我就当木偶,任他们二人操纵着拖过来拖过去签手续。期间还有件有趣的事,就是辛巴见到明明已经应该给他打烂了的杨岚,吓得又死了一分。杨岚啧啧赞叹道:“真可怜,谁把你又打成了这样子的?我真想以身相许。”她说出最后一句时,一向潇洒的小淫贼居然露出了紧张戒备神色,死盯着提都斯和那几个宪兵,可见他确实已经给这个狐狸精废掉了。我在一边鼓眼狂笑了起来,小淫贼方才猛地惊道:“又是你?!”

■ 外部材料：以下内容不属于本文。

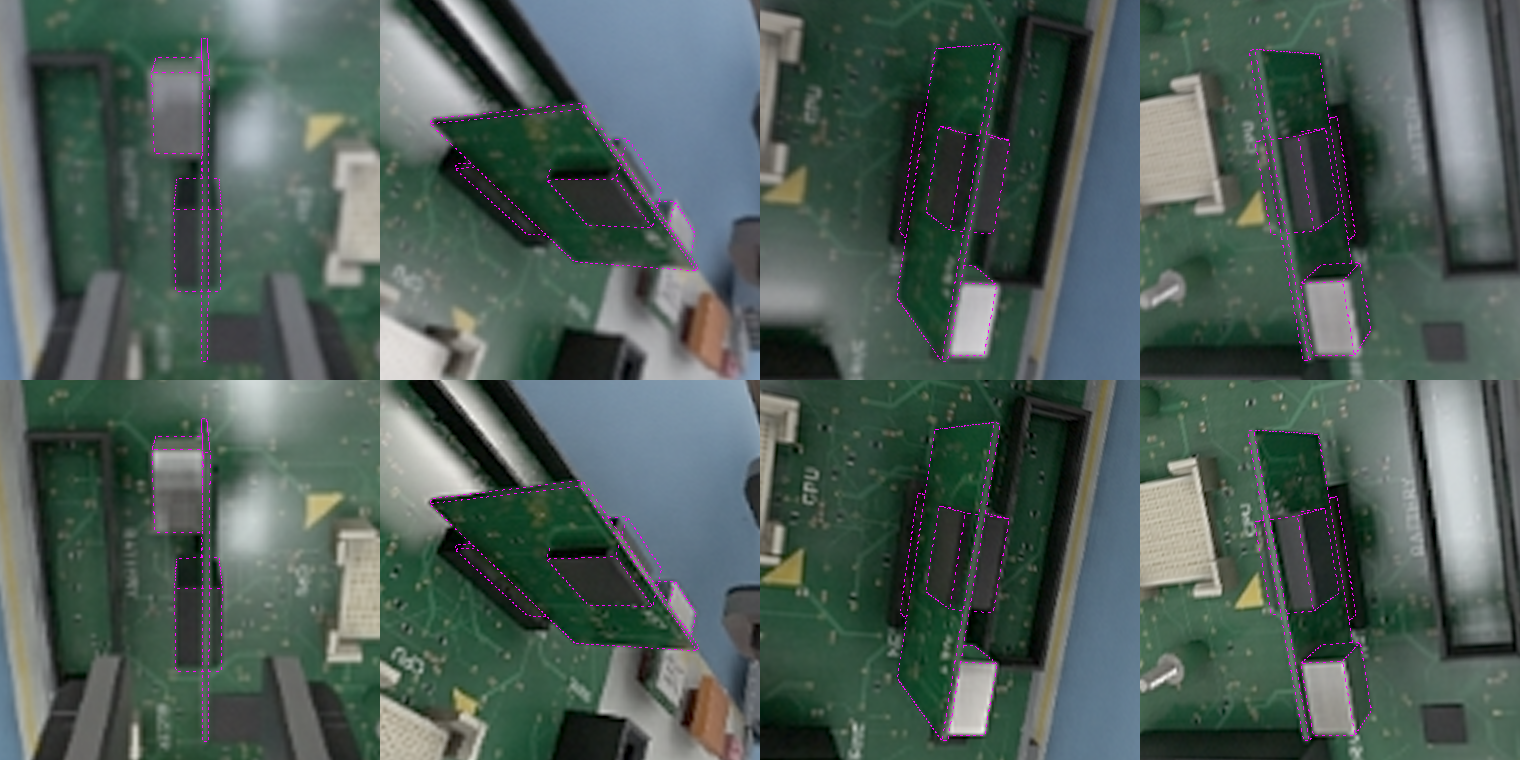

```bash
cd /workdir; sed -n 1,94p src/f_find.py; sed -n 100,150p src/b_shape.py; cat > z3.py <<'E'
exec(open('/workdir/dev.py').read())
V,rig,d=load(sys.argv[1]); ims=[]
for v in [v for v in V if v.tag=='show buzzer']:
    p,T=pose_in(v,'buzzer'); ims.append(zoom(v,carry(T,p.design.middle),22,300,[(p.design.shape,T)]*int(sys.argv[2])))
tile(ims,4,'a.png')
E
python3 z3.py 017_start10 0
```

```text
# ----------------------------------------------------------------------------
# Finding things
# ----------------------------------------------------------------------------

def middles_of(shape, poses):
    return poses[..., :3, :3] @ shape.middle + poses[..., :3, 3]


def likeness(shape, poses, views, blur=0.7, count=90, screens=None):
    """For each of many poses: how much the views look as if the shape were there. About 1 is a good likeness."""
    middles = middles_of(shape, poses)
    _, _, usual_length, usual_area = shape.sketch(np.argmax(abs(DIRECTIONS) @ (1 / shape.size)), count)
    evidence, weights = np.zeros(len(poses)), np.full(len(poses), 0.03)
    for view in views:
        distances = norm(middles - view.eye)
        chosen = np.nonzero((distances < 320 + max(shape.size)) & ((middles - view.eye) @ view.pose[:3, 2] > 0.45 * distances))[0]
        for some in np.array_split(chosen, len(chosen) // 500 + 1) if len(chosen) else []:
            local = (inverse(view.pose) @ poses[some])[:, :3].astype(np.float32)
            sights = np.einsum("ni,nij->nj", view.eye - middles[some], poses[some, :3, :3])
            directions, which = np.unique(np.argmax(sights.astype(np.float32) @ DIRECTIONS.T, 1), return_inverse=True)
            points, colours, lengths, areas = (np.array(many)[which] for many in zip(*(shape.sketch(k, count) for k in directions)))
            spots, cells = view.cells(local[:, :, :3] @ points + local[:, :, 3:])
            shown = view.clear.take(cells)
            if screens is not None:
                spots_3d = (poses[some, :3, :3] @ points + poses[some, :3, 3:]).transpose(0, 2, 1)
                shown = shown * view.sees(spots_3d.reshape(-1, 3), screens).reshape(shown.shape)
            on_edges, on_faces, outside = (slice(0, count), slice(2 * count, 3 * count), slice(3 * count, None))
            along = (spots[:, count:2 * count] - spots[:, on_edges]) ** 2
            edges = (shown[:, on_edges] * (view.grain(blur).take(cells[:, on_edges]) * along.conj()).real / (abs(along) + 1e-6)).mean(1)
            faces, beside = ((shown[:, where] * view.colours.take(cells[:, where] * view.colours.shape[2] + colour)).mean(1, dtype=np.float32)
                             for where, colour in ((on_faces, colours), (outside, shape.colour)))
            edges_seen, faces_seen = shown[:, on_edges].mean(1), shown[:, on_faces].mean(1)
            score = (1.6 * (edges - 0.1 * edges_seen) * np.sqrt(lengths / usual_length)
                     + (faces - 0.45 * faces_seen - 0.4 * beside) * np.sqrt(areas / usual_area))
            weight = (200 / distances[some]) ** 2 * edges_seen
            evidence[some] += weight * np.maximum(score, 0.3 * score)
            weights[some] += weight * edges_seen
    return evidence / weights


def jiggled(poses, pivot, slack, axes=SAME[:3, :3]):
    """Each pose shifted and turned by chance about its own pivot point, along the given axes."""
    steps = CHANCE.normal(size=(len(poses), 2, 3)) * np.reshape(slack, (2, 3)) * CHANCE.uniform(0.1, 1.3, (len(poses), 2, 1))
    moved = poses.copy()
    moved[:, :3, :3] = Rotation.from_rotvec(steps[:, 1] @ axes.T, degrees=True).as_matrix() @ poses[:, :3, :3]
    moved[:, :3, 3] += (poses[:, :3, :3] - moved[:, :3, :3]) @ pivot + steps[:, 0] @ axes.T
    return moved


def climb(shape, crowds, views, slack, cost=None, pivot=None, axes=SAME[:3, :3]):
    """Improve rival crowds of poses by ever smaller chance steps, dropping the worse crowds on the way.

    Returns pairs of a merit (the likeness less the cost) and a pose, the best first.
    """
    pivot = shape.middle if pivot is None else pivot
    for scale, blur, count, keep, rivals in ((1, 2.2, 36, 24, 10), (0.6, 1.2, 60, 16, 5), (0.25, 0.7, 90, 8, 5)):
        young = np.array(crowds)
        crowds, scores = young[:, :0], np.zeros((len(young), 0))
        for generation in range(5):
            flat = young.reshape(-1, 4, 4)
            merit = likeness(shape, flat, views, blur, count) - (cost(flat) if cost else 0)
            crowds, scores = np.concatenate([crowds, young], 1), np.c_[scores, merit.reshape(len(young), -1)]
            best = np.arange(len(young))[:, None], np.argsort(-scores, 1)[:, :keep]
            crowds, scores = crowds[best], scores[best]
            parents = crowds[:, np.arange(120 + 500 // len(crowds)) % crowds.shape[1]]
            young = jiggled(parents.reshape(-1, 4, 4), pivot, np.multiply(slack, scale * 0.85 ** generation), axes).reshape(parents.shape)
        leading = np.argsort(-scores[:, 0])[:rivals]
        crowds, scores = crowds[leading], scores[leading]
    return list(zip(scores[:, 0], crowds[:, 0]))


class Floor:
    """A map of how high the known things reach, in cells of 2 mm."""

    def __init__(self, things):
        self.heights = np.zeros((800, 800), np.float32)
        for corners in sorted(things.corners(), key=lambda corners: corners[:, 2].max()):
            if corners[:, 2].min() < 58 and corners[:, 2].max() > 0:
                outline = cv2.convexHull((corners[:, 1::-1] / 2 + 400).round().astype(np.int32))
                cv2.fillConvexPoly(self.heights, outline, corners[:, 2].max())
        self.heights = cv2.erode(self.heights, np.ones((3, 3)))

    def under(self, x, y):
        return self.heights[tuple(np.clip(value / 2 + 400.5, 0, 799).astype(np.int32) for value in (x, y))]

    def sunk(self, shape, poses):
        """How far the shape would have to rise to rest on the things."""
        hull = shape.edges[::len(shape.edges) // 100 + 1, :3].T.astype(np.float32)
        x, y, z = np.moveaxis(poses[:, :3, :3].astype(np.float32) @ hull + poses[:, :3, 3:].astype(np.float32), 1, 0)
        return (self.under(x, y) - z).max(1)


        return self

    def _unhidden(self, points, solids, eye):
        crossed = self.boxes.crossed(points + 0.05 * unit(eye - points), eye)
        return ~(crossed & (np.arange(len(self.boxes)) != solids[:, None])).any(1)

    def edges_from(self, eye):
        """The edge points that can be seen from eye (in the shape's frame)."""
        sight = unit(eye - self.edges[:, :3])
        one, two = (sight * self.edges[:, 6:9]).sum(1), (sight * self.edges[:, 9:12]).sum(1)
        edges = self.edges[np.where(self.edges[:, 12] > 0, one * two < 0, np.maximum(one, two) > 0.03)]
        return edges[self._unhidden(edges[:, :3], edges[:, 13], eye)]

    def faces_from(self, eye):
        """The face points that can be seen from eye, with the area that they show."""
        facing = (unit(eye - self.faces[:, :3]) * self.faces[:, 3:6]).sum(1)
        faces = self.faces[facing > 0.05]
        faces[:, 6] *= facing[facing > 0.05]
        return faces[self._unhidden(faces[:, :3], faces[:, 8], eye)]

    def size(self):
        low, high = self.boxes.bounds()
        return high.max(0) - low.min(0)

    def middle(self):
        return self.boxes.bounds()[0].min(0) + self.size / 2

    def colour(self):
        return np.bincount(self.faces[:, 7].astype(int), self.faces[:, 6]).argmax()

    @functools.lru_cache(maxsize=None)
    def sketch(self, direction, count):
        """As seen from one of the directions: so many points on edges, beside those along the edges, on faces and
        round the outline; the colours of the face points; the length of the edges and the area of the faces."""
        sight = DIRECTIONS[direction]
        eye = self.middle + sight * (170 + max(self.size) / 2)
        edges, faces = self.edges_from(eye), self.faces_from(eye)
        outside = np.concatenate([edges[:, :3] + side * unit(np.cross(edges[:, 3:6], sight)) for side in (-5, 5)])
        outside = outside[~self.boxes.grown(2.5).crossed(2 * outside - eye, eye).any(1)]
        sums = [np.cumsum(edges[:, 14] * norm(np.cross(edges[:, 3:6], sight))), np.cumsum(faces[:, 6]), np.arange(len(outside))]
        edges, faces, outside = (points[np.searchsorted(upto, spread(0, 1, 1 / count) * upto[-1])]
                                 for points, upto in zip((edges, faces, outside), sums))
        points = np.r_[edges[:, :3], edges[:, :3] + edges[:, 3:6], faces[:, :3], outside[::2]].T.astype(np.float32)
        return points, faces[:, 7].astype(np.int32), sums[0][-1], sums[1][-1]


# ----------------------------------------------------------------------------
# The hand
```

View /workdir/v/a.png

郭光当然不知道我过去的详细经历,那些扁人的功夫基本有一半来自天赋。何况后来又学到了天界武学,打一个辛巴自然只是举手之劳。他一向以为我只是个会下象棋和打黑枪的IT精英类人物而已。
我们在机场餐厅喝了杯咖啡,专机就准备好了。我们三人登机往阳泉去,路上不住聊着天。大半年的分别让我们有太多的话想说,简直想突破人类语言交流带宽极限,在个把分钟内说完……
“局势紧张吗?”我想知道近一年来的变化。
“一般吧,还是比较轻松。反正三星基地扛得住。”郭光一脸轻松地说:“你不也很轻松吗?还开了网吧呢,真的兵荒马乱谁去你那里啊?”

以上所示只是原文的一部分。